Research suggests that providing information directly to students in an accessible and personalized format can raise aspirations, change application behavior, and shape enrollment decisions. Hoxby and Turner’s Expanding College Opportunities study illustrated how a low-cost college guide could lower rates of undermatching among low-income, high achieving students. Delaware is now implementing that model statewide.

These interventions are only as good as the data upon which they’re based, and data on cost and quality are often incomplete or entirely absent. Critical information for low-income consumers—the graduation rates of Pell Grant recipients, for instance, or graduates’ post-graduation earnings and employment rates—are still not systematically available. Better federal and state-level data collection could help guide consumers towards sound choices.

  1. Boosting the Supply of Quality Seats

The effect of “demand side” reforms to financial aid and information will ultimately depend on the supply of quality seats. If the capacity of good programs is basically fixed, then every low-income student who gets a seat will displace another who would have benefited.

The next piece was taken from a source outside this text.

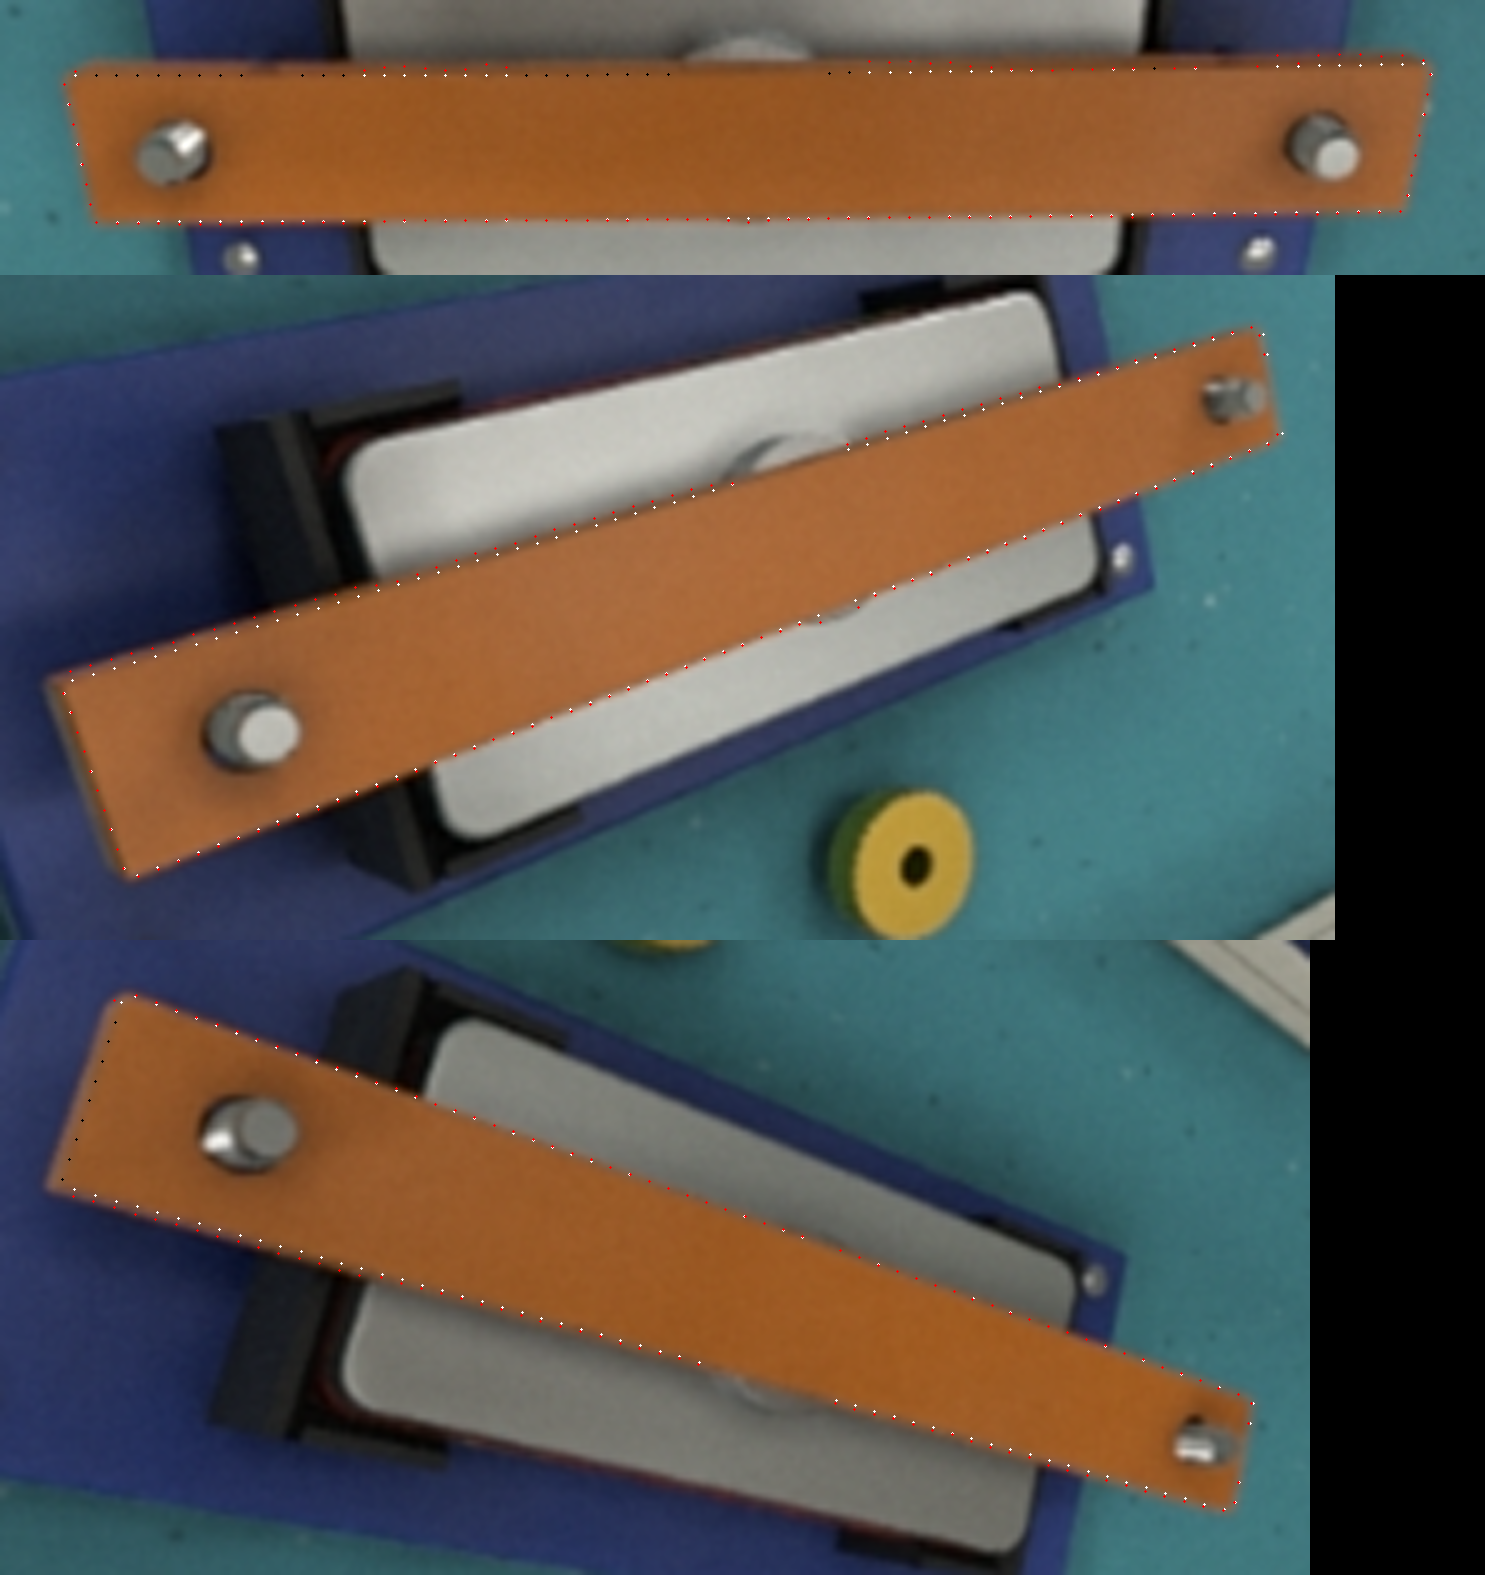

Fortunately, we are starting to learn how to design post-secondary programs that set low-income students up for success, but it often requires fundamentally reforming how colleges are organized. For instance, new research suggests that immersive, structured programs with clear expectations for student performance and behavior can promote success.

Unfortunately, most colleges are perfectly content with business as usual. To start, the federal government could put colleges on the hook when students default on loans, giving colleges more incentive to make institutional changes.

But policymakers must also create space for options besides the traditional two- or four-year college that can provide additional pathways to the middle class. For instance, learning skills for a particular field may not require multiple semesters of fifteen-week courses, general education requirements, and the like, but rather short bursts of intensive, targeted instruction followed by opportunities to apply that learning on the job. Learners could repeat this sequence several times to keep up with industry demands, all while earning credentials that add up to a larger whole.

Existing colleges and universities can promote upward mobility, but they are not miracle workers. It is time to again redefine what post-secondary education looks like and who it should serve.